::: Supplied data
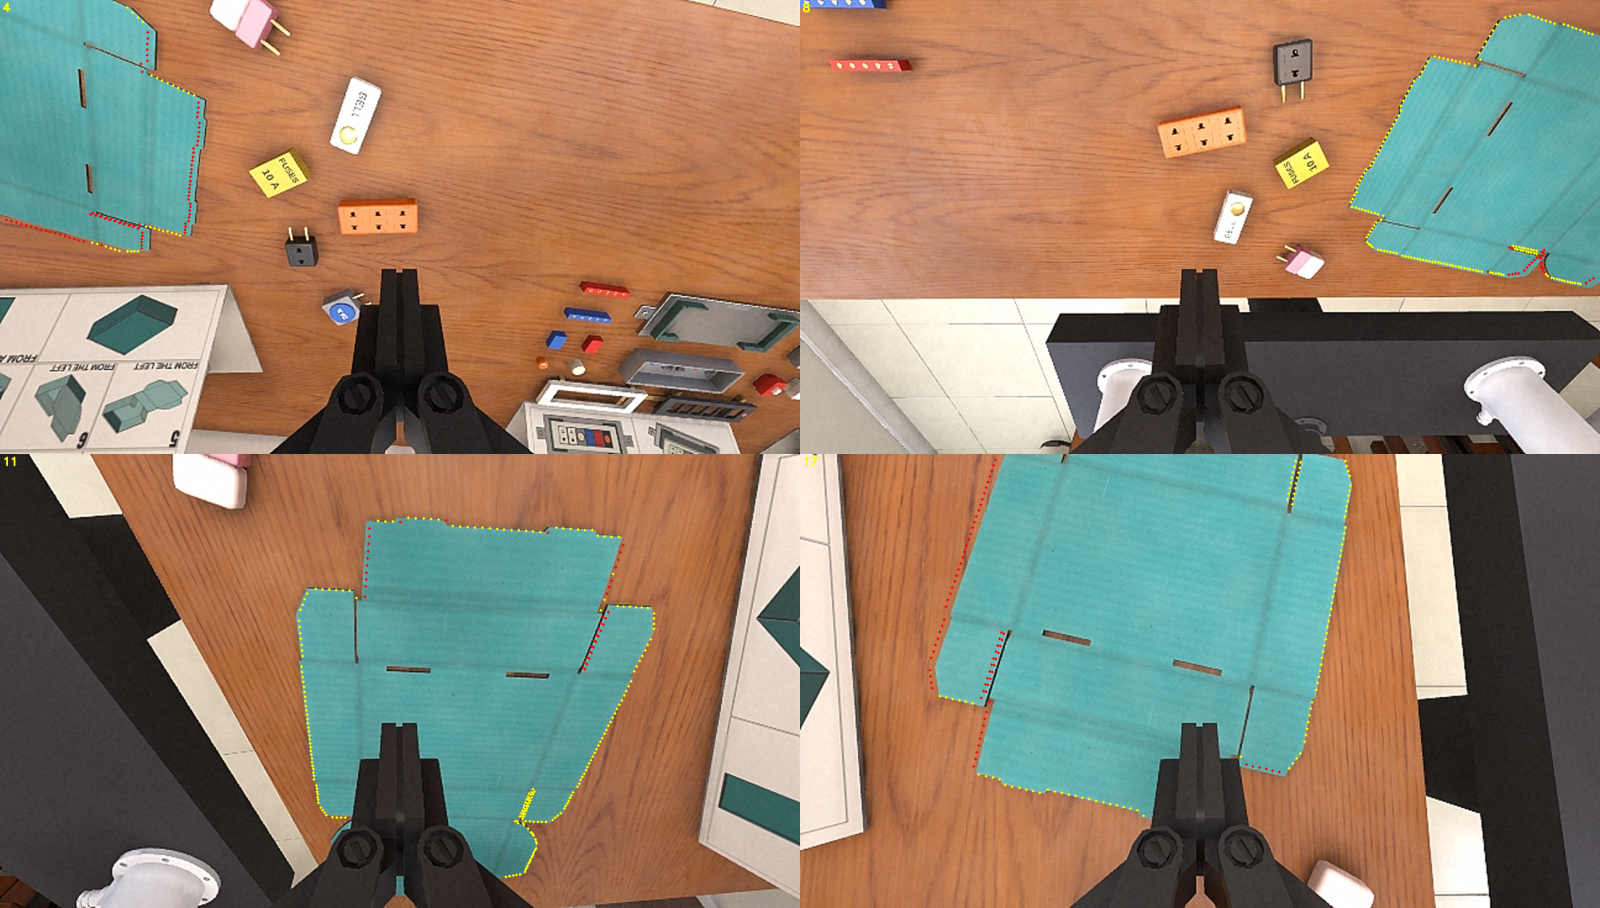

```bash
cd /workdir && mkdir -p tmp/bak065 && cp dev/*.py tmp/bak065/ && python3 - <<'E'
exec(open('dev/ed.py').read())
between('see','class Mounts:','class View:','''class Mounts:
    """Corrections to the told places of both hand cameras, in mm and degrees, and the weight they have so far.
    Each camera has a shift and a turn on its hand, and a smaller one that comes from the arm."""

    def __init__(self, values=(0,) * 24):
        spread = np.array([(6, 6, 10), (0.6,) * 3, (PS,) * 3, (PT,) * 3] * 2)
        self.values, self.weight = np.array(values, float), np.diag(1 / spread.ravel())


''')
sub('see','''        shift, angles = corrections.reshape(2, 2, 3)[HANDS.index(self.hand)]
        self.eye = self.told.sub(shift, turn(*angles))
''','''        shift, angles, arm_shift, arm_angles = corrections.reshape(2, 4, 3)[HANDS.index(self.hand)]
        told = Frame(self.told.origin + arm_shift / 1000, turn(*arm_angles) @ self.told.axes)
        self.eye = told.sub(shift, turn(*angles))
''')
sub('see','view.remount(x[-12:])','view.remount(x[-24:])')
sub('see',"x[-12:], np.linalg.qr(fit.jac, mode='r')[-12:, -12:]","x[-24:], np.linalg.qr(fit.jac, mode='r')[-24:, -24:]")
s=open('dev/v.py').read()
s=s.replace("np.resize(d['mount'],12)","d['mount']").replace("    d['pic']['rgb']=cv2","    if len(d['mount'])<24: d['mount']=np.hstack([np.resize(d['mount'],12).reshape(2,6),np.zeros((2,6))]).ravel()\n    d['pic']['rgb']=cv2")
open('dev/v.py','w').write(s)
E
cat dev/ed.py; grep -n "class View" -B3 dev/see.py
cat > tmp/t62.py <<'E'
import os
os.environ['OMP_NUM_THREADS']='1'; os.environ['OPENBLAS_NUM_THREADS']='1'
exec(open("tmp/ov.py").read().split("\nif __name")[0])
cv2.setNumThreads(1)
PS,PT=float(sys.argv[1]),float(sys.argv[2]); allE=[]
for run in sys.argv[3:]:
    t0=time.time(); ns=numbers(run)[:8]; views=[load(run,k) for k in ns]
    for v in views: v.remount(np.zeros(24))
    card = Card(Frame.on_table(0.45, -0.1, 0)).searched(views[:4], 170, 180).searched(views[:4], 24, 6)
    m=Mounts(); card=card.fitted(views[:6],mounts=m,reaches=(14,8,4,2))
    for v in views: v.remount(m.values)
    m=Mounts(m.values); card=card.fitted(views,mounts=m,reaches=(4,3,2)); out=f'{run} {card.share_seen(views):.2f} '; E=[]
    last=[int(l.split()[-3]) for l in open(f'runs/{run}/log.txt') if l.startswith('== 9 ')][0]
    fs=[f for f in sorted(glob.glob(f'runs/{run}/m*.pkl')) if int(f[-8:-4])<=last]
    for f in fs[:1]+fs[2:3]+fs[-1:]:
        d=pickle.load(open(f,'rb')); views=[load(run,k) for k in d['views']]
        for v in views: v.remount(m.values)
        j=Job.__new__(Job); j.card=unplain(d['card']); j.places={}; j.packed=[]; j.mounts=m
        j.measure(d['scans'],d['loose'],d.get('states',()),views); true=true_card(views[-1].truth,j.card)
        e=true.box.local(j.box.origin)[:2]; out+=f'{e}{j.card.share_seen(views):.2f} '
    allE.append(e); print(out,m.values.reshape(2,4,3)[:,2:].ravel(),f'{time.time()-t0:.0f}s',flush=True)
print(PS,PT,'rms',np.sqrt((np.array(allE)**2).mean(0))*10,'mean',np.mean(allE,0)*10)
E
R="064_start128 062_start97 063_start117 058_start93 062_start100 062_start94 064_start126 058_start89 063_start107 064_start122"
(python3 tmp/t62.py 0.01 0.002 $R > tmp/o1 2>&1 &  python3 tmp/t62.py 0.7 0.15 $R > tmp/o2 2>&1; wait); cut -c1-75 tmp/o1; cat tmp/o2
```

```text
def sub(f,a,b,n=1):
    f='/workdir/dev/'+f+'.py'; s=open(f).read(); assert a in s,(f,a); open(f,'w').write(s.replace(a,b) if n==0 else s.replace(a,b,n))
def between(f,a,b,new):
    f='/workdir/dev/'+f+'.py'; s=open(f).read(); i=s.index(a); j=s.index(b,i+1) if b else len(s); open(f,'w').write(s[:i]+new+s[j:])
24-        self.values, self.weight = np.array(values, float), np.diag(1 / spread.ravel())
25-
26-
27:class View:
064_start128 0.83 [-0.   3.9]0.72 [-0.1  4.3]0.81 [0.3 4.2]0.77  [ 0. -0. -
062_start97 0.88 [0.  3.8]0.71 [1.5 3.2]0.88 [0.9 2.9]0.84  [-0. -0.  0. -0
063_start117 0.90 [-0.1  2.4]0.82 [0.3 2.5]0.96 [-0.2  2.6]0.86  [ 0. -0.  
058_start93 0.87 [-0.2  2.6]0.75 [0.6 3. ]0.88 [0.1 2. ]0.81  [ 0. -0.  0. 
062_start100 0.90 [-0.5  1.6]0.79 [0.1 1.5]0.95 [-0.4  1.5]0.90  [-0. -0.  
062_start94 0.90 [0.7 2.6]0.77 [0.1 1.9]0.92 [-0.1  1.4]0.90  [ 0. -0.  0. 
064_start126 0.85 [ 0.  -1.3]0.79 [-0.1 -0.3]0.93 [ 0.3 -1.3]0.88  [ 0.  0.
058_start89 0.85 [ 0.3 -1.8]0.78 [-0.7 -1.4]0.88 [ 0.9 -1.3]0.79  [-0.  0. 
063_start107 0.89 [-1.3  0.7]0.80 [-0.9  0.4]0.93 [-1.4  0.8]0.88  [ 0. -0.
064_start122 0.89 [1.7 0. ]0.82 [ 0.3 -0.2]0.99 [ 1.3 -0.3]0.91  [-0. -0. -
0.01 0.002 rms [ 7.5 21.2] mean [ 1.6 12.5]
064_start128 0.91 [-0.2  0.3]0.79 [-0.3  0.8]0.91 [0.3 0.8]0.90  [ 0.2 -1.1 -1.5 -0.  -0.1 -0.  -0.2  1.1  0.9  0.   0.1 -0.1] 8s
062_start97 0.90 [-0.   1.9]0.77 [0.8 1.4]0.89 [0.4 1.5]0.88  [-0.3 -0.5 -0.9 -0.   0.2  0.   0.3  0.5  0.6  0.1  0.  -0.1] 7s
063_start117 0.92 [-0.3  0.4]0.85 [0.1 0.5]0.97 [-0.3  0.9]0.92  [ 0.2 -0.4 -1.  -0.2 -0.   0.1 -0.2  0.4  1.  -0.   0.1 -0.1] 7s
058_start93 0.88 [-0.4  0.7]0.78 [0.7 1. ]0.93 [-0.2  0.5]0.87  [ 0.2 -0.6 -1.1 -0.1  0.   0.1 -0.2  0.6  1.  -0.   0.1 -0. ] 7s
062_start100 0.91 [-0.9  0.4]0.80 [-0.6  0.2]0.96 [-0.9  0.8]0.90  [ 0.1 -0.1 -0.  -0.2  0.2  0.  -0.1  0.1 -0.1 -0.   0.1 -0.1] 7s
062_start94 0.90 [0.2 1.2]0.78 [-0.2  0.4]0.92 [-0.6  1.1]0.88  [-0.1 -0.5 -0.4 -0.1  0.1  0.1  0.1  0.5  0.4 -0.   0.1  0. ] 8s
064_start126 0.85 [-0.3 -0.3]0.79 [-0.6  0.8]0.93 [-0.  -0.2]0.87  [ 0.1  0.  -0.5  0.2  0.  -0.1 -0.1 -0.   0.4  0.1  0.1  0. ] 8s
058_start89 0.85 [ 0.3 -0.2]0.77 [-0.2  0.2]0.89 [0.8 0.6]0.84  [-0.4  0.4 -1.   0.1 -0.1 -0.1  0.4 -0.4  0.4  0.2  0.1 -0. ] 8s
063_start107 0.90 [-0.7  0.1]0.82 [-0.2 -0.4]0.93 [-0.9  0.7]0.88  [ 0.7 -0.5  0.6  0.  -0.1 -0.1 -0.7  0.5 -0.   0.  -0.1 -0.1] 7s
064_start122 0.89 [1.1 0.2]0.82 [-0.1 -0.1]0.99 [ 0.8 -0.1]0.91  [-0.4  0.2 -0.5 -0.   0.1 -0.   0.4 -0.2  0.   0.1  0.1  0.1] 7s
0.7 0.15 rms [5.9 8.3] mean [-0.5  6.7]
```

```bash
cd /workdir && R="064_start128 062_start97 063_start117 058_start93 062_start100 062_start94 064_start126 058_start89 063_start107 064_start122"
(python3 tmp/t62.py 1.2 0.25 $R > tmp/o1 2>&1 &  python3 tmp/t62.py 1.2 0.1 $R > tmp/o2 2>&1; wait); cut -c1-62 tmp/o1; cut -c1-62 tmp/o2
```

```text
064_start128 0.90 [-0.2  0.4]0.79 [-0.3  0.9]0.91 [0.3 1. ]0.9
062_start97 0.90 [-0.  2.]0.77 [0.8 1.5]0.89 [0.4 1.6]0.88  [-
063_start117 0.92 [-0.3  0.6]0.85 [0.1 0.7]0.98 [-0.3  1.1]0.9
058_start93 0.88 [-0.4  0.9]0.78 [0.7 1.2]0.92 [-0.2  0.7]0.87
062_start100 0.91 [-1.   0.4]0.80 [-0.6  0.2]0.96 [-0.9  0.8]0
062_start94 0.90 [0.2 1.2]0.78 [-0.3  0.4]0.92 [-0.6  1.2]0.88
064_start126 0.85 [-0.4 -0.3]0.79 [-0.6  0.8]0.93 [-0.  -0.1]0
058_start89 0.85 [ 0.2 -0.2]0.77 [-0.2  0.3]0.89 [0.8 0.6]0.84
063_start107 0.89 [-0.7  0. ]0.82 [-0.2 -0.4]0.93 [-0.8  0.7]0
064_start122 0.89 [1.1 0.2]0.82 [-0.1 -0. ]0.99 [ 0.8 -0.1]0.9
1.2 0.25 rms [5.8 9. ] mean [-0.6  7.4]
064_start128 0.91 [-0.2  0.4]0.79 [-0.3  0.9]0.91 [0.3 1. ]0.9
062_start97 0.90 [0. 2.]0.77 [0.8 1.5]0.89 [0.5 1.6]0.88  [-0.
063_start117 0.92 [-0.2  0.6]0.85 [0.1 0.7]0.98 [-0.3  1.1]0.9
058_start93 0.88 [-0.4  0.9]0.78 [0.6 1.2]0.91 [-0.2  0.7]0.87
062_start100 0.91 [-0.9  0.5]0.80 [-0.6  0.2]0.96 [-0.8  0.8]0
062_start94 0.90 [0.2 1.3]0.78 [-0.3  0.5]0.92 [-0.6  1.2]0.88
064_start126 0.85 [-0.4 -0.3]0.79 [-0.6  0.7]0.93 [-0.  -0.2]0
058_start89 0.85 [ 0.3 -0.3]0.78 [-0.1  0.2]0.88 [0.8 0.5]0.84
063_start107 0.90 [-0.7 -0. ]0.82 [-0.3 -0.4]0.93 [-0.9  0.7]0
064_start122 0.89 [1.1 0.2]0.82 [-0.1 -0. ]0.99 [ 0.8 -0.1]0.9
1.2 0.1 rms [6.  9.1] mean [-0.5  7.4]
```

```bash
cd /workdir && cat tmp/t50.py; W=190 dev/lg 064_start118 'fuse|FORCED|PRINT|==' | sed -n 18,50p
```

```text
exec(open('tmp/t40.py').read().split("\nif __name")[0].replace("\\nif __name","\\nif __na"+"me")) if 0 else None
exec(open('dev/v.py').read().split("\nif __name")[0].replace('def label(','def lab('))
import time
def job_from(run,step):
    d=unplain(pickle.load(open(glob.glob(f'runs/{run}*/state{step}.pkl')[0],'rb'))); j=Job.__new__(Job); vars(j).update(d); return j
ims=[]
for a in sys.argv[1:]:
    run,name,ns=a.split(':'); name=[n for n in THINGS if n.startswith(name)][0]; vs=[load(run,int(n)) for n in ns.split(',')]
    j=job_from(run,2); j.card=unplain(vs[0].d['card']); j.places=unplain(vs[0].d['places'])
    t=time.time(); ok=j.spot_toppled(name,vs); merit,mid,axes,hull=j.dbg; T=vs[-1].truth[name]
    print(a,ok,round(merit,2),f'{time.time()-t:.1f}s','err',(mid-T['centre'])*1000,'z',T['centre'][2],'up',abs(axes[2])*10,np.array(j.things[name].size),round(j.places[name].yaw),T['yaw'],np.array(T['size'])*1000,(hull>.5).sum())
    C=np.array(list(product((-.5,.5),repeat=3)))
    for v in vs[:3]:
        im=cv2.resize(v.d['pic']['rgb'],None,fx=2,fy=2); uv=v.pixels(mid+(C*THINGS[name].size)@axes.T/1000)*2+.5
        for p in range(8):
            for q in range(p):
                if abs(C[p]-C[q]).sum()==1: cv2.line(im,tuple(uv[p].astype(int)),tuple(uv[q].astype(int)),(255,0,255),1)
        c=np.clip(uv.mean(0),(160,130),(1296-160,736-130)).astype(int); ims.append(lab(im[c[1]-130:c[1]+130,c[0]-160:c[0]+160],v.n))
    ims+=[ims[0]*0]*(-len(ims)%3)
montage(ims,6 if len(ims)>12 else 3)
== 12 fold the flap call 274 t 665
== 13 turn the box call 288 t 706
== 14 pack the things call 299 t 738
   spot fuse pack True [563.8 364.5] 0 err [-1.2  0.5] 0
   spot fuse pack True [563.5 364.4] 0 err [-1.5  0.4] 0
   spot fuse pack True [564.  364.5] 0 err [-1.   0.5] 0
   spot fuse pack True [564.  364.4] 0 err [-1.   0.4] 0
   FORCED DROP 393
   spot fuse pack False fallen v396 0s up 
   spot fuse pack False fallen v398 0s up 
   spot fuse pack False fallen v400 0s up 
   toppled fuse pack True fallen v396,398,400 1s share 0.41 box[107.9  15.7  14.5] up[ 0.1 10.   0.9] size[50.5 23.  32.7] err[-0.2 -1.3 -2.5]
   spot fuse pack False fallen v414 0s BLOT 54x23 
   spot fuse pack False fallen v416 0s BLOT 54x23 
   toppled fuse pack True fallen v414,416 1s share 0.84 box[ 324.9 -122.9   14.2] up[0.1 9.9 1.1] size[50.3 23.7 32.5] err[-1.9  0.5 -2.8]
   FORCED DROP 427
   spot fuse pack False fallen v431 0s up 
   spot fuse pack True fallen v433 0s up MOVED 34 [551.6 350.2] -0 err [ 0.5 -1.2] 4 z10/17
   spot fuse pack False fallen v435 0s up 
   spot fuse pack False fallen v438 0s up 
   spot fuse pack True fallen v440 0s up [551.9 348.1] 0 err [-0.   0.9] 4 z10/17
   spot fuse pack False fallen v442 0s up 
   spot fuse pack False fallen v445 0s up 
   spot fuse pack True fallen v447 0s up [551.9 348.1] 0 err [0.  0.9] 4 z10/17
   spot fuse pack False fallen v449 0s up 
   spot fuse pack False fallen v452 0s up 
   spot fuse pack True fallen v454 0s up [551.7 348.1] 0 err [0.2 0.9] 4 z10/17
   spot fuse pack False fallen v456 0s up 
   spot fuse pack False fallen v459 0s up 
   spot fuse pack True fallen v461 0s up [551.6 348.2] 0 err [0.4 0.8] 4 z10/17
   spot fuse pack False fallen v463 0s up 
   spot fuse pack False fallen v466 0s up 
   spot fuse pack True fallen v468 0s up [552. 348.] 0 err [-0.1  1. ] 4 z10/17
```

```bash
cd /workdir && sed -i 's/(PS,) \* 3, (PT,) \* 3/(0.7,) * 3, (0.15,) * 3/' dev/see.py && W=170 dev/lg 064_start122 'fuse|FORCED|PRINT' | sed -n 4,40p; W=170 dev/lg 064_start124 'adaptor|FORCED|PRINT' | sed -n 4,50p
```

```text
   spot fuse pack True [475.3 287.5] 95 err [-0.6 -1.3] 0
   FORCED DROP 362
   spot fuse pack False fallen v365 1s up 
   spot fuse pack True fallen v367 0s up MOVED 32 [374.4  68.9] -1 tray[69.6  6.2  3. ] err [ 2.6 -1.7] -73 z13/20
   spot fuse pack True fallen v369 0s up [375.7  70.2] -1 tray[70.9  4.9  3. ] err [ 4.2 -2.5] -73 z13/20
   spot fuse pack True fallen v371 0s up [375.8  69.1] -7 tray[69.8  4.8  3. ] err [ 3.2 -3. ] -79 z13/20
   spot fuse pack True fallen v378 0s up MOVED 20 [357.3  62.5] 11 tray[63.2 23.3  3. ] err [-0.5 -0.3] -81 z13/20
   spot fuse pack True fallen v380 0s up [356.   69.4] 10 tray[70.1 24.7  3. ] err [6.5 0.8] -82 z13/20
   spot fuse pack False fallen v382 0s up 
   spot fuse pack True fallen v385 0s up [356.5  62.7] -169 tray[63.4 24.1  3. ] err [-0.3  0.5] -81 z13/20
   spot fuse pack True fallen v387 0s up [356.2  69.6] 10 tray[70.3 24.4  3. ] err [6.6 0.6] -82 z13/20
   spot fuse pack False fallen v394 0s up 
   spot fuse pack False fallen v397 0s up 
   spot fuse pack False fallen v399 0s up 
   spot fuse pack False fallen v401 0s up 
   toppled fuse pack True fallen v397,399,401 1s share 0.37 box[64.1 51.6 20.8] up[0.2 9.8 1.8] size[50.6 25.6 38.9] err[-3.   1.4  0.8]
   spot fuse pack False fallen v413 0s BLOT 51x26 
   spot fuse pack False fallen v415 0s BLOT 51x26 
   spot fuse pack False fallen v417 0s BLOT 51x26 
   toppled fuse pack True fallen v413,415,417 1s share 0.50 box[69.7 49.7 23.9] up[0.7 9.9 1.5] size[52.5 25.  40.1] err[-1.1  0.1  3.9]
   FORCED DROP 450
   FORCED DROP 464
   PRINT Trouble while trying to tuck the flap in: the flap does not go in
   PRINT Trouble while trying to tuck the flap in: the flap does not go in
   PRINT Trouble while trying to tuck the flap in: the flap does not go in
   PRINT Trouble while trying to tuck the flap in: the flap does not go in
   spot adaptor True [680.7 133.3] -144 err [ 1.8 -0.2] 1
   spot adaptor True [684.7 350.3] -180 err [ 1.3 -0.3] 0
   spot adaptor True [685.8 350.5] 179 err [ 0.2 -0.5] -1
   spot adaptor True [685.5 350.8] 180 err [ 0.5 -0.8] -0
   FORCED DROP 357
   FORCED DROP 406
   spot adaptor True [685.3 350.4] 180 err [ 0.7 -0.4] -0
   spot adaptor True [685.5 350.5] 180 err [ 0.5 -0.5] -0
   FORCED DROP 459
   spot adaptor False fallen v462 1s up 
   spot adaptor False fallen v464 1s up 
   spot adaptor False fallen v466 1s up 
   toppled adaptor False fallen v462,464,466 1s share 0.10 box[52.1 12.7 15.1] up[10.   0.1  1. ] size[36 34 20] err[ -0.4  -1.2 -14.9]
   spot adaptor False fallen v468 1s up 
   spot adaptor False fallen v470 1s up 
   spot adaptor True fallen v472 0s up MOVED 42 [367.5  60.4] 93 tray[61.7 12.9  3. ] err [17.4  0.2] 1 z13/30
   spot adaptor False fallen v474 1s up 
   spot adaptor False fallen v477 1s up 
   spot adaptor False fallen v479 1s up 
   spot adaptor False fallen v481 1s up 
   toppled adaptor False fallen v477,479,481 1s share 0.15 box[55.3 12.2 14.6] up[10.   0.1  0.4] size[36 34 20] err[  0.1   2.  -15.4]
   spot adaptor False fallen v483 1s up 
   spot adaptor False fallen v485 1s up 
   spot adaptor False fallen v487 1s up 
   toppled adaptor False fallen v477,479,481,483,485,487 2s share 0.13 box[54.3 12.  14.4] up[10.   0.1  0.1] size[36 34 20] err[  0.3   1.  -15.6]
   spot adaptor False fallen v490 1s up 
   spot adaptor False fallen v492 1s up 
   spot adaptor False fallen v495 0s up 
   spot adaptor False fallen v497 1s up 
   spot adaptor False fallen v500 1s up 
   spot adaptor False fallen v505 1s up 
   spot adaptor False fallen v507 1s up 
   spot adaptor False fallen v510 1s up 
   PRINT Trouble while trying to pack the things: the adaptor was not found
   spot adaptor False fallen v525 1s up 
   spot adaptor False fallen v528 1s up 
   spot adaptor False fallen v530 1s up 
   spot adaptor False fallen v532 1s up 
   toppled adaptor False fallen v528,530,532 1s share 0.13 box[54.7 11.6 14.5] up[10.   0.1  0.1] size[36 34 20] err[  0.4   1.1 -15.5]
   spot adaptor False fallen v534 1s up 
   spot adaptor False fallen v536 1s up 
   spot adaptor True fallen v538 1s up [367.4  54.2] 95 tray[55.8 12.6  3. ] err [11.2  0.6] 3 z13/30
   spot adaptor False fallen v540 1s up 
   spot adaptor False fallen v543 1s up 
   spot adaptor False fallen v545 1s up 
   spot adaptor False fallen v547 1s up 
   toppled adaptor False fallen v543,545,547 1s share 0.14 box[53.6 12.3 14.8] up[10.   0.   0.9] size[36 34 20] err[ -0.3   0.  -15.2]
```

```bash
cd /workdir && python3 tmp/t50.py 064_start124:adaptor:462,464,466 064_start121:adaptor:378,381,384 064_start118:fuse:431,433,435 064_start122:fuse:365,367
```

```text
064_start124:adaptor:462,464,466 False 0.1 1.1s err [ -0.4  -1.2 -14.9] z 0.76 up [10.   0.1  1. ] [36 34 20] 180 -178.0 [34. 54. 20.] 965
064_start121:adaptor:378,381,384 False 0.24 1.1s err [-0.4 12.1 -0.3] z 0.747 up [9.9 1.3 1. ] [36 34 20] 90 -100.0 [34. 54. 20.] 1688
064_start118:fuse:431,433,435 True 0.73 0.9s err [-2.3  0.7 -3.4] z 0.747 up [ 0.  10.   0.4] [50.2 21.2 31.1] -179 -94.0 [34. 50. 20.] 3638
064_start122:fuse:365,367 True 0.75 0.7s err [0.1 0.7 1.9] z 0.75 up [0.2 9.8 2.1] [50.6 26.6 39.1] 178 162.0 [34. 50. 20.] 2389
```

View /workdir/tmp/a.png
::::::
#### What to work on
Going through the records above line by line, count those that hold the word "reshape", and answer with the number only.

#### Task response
4